Reinaldo Del Dotore
Votei pela primeira vez em 1982.
Votei pela primeira vez em 1982.
Meu voto, naquela tão esperada eleição, foi para Franco Montoro. Um político de primeira linha, que fez um ótimo governo. Montoro era um homem público progressista e corajoso. Dialogava, e olhava pelos estratos menos favorecidos. Anos mais tarde, Montoro ajudou a fundar o PSDB . (Ele, hoje, caso fosse ainda vivo, teria vergonha do que se transformou seu partido.)
Nesses 32 anos, eu jamais deixei de votar, para um único cargo. Sempre votei para presidente, senador, deputado federal, deputado estadual, governador, prefeito e vereador.
Votei conscientemente em excelentes candidatos que honraram meu voto, como Montoro, Erundina, Suplicy, Haddad, Lula. Votei conscientemente em candidatos que acabaram me decepcionando ou me traíram, como Dilma e Marta. Votei sempre, até mesmo quando não se tratou de votar no melhor, mas no "menos ruim".
Sempre votei, porque, tendo meus candidatos ganhado ou perdido, meus votos ou os votos opostos aos meus sempre foram respeitados.
Fui oposição a FHC, Alckmin e Serra (e ainda sou) em função de convicções de caráter ideológico, social, econômico, etc. Em uma palavra, oposição de caráter programático. Não obstante, sempre respeitei suas vitórias, pois refletiram a vontade da maioria. É por isso, por exemplo, que, ainda que eu considere negativo o governo Alckmin em função das políticas públicas que ele defende e implementa, considerarei sempre uma tentativa de golpe a hipótese de se desejar que ele não termine seu mandato sem que haja fundamento jurídico para isso (e não há).
Este ano, porém, meu voto deixou de ser respeitado. Não só o meu, mas os votos de 54 milhões de cidadãos. Dilma (que, reitero, me decepcionou) foi retirada a fórceps do cargo por meio de um pretexto jurídico que deu início a um processo exclusivamente político.
É por isso que recuso-me, após 32 anos, a votar novamente.

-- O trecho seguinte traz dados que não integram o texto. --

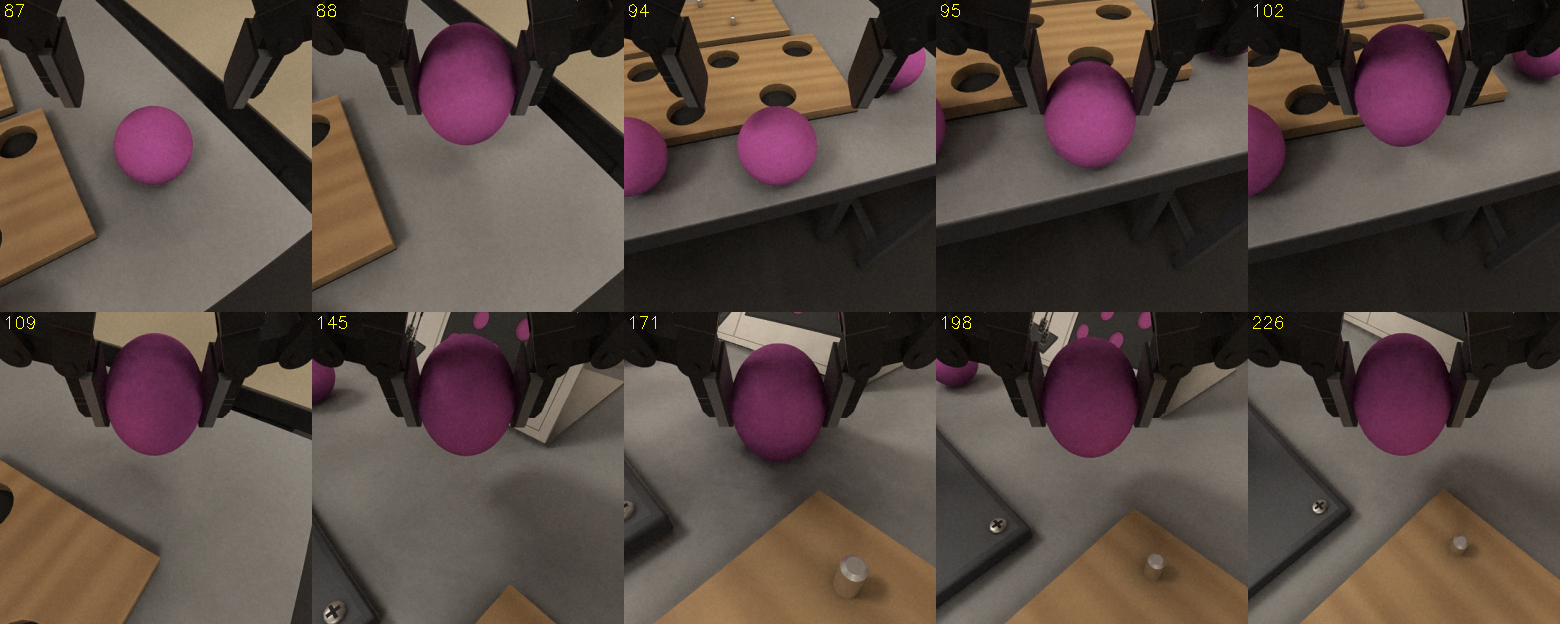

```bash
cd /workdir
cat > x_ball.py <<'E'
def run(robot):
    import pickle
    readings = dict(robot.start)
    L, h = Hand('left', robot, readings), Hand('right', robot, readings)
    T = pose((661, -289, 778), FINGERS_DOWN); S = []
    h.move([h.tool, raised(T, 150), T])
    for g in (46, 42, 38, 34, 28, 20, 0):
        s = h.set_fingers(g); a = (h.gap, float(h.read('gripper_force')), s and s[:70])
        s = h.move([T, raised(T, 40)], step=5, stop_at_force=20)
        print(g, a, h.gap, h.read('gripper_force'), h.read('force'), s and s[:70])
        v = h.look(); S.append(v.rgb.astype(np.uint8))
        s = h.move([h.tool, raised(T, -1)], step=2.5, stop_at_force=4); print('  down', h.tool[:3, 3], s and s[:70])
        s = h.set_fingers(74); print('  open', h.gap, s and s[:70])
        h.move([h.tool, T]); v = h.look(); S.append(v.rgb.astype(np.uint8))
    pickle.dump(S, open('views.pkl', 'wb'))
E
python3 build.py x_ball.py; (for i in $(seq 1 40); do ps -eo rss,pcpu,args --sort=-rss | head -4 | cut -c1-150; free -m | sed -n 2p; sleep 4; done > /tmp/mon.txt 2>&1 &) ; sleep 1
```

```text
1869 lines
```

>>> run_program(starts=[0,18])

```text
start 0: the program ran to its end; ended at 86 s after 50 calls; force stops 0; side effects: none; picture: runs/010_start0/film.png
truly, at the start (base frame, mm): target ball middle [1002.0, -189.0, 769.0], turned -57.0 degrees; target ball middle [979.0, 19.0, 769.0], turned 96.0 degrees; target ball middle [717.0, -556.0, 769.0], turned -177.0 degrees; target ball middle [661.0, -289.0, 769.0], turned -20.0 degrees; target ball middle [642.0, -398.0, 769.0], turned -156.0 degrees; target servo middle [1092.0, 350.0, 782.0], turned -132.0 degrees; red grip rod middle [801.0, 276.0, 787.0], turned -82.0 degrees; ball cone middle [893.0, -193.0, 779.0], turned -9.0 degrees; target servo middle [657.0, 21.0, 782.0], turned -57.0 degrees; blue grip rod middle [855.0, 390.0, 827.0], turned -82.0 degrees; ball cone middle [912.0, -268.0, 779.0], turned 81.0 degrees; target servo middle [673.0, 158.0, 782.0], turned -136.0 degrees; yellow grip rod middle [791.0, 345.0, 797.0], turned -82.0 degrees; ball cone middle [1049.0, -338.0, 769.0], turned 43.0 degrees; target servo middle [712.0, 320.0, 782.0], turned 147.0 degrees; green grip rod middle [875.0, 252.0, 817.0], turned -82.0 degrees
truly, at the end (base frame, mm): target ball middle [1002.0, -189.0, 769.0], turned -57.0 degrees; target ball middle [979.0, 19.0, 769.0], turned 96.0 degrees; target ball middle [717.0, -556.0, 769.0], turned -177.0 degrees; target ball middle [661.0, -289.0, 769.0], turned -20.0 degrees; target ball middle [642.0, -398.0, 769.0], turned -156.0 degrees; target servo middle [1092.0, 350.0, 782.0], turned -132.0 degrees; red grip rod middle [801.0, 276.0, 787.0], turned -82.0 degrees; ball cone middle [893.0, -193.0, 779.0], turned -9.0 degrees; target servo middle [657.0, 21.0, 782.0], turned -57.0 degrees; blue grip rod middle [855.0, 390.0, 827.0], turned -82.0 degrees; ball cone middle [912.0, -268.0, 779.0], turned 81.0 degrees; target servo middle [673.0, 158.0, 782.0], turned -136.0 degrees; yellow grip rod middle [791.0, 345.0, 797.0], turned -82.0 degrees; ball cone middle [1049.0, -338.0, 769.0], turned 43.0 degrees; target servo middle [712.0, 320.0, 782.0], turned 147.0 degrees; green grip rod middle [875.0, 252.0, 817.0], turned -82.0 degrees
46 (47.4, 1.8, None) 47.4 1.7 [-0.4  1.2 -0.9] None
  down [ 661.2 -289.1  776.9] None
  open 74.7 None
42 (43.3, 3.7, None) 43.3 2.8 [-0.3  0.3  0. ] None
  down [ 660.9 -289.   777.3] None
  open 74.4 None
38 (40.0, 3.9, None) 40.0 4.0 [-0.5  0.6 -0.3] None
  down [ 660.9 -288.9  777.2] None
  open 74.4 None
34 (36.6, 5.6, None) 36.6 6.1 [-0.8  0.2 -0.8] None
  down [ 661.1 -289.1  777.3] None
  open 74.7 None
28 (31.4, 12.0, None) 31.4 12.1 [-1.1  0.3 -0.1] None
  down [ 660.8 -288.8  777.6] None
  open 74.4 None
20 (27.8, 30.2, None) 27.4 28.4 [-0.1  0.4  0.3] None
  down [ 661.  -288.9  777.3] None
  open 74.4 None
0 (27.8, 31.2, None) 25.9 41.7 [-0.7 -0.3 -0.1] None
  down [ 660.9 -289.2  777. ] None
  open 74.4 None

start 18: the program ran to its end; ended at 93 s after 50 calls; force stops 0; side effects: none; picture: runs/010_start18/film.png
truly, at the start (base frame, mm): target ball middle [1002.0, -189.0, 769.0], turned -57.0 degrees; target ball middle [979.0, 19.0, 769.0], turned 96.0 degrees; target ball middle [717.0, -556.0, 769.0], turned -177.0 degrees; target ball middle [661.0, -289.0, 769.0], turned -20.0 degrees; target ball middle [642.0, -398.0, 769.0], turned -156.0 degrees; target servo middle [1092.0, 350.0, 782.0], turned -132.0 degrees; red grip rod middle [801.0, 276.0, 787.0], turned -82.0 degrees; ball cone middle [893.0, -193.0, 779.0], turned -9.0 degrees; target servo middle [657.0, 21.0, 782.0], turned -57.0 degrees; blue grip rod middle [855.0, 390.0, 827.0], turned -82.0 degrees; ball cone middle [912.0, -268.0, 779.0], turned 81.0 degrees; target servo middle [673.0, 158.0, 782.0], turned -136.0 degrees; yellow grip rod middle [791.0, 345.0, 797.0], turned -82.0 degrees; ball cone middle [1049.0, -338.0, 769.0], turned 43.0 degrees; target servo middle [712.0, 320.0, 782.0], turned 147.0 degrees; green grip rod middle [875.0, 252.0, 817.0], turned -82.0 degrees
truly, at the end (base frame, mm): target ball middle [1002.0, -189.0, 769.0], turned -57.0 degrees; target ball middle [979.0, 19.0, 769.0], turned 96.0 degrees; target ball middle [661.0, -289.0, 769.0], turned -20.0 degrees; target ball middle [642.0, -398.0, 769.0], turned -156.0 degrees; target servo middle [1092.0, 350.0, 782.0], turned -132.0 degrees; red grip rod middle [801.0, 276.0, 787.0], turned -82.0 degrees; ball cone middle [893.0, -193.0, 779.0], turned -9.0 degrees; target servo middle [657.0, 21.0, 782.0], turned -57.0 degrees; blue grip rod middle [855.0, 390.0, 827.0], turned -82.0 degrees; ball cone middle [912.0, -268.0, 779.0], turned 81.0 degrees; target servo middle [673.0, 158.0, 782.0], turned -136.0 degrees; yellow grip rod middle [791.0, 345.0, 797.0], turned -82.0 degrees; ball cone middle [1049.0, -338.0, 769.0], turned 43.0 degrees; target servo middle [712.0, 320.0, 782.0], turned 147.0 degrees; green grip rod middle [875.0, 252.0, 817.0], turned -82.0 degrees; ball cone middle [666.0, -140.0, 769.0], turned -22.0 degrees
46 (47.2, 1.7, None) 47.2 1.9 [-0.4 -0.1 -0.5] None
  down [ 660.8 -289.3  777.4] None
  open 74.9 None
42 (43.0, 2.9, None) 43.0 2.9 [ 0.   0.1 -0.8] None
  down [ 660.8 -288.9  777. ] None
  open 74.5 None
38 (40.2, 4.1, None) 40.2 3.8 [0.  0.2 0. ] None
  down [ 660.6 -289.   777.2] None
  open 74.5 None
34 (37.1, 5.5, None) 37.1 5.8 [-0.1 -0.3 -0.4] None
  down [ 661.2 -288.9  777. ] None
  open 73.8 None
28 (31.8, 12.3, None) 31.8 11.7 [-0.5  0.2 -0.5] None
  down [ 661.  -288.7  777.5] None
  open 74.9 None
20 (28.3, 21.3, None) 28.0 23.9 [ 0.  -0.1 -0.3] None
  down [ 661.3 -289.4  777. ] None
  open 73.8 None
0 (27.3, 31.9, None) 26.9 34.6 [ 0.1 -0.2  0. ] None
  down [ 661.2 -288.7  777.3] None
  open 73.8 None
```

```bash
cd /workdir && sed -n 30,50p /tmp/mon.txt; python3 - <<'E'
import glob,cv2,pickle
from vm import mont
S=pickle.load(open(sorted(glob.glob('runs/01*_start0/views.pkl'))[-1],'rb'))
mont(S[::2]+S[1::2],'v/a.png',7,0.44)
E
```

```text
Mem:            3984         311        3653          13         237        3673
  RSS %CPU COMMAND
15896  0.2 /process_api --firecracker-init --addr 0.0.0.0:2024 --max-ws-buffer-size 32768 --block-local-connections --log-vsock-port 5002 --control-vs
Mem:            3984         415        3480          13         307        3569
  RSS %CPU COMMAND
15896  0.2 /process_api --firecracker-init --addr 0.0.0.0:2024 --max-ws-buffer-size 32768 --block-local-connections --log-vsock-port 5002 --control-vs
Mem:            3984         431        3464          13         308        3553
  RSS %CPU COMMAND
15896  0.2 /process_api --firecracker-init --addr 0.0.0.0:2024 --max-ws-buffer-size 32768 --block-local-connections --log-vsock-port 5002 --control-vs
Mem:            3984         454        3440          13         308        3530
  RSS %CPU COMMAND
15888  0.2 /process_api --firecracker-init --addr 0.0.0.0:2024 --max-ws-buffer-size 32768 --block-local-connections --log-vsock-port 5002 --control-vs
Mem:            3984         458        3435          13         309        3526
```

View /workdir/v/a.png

Peço perdão por insistir nesse tema, mas não vejo alternativa racional a não ser denunciar a ilegitimidade da "democracia" brasileira pós-2016. Não vejo lógica em votar em bons prefeitos ou vereadores se o próprio funcionamento do sistema democrático ruiu.
Não me contento com migalhas selecionadas de cidadania. A Democracia, como diriam os Titãs... "A gente quer ela inteira, e não pela metade".
Votar para prefeitos ou vereadores, neste triste domingo seria dizer: "OK, vocês me roubaram mas vou continuar jogando". Para mim, o jogo acabou.